I think anything using a (number of rows to skip) and a (max number of rows
to fetch) keyword is fine, no need to add noise.
So,
[SKIP | OFFSET] n [TAKE | FETCH | LIMIT] m
...would do in any of the possible combinations.
(I _do_ like skip/take a little more than the alternatives because it
resembles the OOP side -LINQ- more than the nonstandard SQL side)
Diego
On Sun, Feb 6, 2011 at 03:11, Patrick Earl <[email protected]> wrote:
> I'm looking at adding limit and offset to the HQL grammar to support
> things like grabbing the top row sorted by date in a subquery. This
> is related to the most popular Linq "bug." Other than the limitations
> of particular databases, I'm not imagining there will be a great
> number of problems implementing this.
>
> The biggest issue I have right now is deciding the syntax. SQL 2008
> specifies the following syntax for the limit clause that appears after
> the order by clause.
>
> Option A (ANSI SQL)
> [ OFFSET integer-literal {ROW | ROWS} ]
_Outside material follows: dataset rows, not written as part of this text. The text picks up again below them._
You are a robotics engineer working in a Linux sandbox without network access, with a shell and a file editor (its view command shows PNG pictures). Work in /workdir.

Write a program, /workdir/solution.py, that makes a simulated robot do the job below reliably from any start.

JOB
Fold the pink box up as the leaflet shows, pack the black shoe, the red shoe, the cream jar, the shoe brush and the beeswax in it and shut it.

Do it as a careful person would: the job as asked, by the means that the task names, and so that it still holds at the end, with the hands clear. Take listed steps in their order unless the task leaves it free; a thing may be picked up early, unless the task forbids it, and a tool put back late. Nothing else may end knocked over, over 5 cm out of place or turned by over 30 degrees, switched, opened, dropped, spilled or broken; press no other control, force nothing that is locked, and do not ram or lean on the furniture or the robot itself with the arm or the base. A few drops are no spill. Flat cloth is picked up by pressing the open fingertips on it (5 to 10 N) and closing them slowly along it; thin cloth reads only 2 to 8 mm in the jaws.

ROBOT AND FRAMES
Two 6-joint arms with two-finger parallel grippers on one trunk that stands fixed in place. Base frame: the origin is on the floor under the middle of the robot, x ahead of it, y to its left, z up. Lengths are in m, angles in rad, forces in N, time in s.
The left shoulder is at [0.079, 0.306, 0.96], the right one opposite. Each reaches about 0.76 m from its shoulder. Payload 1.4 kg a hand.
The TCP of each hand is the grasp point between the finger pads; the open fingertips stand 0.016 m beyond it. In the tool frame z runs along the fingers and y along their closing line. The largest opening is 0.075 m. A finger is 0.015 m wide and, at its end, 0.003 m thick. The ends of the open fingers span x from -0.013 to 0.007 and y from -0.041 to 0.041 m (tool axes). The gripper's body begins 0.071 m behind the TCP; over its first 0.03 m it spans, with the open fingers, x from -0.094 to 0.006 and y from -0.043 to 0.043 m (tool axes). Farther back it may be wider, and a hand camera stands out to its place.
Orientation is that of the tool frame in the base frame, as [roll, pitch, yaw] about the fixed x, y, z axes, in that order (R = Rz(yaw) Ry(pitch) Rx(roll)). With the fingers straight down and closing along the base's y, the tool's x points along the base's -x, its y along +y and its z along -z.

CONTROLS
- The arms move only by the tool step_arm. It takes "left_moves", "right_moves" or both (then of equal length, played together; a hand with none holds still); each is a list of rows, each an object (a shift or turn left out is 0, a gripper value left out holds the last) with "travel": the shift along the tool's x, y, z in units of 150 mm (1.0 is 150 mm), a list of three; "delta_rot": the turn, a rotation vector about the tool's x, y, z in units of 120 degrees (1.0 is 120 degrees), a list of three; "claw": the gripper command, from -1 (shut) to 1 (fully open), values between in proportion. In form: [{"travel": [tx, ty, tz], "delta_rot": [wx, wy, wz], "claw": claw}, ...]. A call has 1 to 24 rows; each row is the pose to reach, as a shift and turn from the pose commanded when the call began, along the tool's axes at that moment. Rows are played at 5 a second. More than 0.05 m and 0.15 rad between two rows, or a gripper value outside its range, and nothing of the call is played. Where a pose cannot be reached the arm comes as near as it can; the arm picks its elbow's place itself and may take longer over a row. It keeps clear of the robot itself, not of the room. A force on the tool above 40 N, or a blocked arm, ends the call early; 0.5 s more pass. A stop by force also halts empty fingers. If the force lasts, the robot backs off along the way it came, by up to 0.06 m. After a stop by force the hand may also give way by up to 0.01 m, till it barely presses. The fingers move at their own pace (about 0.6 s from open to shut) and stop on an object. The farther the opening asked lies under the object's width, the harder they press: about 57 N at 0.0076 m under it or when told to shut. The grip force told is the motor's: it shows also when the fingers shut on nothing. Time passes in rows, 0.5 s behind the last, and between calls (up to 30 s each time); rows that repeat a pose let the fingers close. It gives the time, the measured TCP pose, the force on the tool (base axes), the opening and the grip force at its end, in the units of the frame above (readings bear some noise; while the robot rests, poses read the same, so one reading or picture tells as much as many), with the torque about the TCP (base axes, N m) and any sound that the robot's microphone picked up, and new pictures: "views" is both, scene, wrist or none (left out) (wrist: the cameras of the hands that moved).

> [ FETCH { FIRST | NEXT } [integer-literal] {ROW | ROWS} ONLY ]
>
> This is the standard, but quite verbose. Specifying first, next, row,
> rows, or only has absolutely no effect, but is required by the
> standard.
>
> Option B (PostgreSQL, MySQL, etc.)
> [LIMIT integer]
> [OFFSET integer]
>
> I'm not even going to propose using something like row_number as a hql
> syntax.
>
> What are people's thoughts on this?